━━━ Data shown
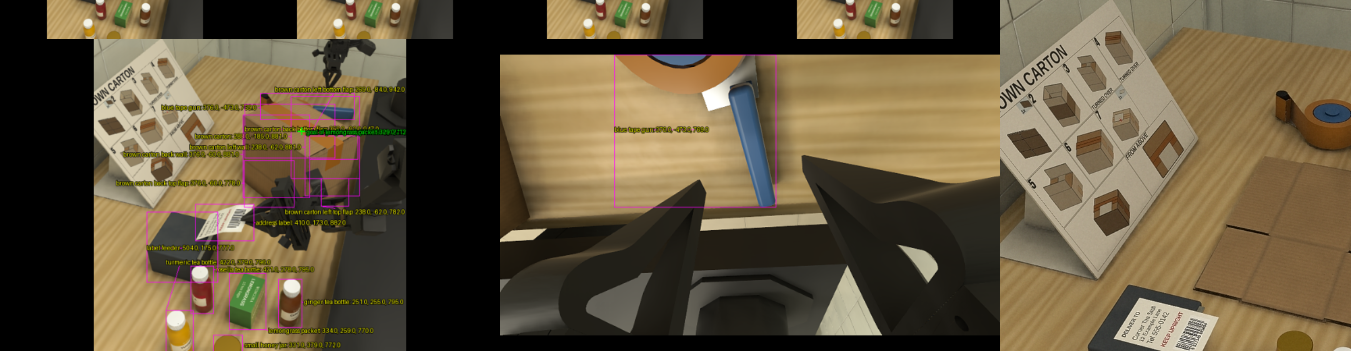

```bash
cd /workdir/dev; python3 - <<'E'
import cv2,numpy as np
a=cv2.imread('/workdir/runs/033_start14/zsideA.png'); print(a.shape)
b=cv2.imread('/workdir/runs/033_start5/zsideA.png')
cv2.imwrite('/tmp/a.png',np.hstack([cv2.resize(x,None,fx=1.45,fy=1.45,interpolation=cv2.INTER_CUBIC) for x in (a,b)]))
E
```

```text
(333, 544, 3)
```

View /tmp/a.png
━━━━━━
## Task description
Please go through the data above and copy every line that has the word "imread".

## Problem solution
a=cv2.imread('/workdir/runs/033_start14/zsideA.png'); print(a.shape)
b=cv2.imread('/workdir/runs/033_start5/zsideA.png')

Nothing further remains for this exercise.